It's a hard truth to admit to. I've been writing stories for a long time. In fact, as of this Sunday, I will have been writing stories for thirty-three years. Every day writing. Every day editing. But when my grandfather fell ill and died, I dried up. There were a few other factors, one of which I have been strictly forbidden from talking about, but that was the main one. Days went by without writing. Sometimes weeks. I hid in a bottle for a while. I had a nervous breakdown. Shit got horrible for my creative life.
I tried to get myself together, but I did something stupid. I tackled a very, very personal thing for me and tried to turn it into a novel. Everyone advised me against doing so. I should have listened. Sure, I got my 2,000 words a day on it, but I fucking loathed every minute of it. I finished the first draft, and I was disgusted with it. Maybe someday I will try birthing it again, but not anytime soon.
I continued writing after that, but it was not a regular thing. I didn't like any of my output. Speaking as someone who wrote every day for decades, it horrified me.
Do you know what turned me around? If you follow me on Twitter and Facebook, you know that I've been working on this horrendously offensive thing. It might even be the most offensive thing ever written in America. I offended myself writing it.

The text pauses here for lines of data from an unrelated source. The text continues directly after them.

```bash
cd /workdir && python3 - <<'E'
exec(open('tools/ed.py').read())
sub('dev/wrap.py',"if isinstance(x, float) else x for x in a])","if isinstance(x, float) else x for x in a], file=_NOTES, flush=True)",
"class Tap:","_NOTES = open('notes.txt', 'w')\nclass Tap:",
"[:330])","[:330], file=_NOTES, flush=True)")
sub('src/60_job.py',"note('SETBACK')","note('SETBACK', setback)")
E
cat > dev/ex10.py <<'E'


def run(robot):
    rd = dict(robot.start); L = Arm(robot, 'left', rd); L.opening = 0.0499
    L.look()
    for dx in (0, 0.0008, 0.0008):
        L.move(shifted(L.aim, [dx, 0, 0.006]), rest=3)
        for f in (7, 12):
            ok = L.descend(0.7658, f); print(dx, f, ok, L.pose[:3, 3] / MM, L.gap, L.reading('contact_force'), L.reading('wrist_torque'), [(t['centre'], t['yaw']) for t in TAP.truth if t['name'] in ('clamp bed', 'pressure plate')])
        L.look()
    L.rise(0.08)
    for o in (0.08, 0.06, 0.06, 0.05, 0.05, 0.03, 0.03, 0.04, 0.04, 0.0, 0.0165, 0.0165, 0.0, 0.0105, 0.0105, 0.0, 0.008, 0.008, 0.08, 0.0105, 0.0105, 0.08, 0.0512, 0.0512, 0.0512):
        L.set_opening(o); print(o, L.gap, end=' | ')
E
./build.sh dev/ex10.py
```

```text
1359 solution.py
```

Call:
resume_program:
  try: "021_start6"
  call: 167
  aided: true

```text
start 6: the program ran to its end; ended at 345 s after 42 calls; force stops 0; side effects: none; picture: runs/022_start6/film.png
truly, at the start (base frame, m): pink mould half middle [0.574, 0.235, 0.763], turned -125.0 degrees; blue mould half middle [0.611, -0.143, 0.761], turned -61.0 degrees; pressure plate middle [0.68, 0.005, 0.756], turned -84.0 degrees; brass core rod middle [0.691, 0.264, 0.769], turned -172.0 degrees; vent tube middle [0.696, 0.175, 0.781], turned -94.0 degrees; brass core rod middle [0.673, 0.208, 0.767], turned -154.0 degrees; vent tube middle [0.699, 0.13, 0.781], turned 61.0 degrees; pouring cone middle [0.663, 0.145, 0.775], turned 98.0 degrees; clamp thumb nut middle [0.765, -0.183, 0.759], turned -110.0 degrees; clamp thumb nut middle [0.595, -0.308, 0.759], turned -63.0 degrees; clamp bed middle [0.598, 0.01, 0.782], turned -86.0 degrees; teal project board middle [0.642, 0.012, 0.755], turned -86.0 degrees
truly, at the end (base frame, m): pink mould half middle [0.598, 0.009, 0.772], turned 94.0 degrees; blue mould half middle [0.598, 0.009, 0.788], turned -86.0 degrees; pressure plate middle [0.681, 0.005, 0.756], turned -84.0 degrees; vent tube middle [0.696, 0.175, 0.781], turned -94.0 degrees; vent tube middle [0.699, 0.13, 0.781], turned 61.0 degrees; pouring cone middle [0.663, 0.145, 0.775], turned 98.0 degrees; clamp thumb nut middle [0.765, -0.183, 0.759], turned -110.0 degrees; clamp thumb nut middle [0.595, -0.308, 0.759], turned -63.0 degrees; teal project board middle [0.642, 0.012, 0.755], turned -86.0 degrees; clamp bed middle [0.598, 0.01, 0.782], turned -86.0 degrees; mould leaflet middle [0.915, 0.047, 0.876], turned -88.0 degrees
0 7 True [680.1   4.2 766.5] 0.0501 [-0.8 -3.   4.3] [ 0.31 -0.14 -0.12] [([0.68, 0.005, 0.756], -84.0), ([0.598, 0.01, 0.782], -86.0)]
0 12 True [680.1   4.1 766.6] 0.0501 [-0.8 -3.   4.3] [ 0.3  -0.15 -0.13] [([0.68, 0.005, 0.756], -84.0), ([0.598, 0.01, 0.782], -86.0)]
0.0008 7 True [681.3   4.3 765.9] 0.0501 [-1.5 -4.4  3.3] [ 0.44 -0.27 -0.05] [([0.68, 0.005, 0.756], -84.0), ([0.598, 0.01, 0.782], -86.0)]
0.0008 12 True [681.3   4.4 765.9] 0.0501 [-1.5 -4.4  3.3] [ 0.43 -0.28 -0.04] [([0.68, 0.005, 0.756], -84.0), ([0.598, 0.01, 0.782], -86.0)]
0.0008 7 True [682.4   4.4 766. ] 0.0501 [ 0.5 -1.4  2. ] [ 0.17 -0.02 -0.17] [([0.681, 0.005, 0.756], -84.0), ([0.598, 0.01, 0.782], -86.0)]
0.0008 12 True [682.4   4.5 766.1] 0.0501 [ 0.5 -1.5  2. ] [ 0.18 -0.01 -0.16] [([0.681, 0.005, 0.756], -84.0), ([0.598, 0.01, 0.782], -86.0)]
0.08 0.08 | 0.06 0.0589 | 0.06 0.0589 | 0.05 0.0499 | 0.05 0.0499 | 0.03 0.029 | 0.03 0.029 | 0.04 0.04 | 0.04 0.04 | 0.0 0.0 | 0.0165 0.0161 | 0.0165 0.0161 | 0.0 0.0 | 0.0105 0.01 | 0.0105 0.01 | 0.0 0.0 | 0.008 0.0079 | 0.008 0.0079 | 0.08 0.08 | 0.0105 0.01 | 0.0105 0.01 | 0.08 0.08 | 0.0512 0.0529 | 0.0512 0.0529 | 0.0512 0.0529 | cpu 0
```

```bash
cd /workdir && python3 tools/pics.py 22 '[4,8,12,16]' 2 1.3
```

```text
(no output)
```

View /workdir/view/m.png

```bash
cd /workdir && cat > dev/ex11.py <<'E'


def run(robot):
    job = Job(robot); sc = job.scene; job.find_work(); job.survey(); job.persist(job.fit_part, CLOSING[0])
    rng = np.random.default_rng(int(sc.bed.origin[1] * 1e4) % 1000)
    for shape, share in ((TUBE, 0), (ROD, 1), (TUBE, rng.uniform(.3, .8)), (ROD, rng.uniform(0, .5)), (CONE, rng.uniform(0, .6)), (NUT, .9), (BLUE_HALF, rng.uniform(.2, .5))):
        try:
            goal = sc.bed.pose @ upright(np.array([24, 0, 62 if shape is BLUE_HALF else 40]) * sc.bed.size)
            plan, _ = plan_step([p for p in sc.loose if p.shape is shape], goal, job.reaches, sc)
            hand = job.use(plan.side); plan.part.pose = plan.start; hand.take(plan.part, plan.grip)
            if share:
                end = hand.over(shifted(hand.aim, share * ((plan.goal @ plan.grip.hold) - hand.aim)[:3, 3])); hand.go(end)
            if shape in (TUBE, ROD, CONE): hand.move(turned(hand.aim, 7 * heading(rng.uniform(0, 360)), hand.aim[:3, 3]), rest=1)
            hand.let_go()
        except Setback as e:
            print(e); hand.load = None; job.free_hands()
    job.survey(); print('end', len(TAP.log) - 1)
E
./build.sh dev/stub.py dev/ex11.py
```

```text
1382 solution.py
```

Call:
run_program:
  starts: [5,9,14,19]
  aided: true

Those of you who know me really well know that I thrive on being offended. Not like other people, who become offended and feel that their voice matters enough that they spout it on social media. Being offended, for me, is a rarity. I've led a fucked up life. It takes a lot to offend me, so when someone pulls it off, I'm awed and impressed. The Girl Next Door by Jack Ketchum deeply offended me. It's one of my favorite books ever. The same for A Serbian Film. I'm talking art, not real life. It's easy to offend me in real life. The idea that we, as Americans, are the bad guys in the world right now offends me to a ridiculous level.
But we're talking art right now. I offended myself with this thing, which surprised me and made me happy. I loved working on this thing every day. The first draft is done, and it got me back into writing. Now I've written several stories that I'm in love with. I'm working on a novel that pleases me greatly and a short story that thrills me. Without this super-offensive thing, I would not be where I am today.
I'm not publishing that one under my own name, by the way. That's how offended I am. Some day you all might read it and be just as offended. Please know one thing, though: that piece of fiction saved my ability to write. It brought me back from the brink. The world will hate it (and my pen name will get a shit-ton of death threats), but this horrendous thing saved me.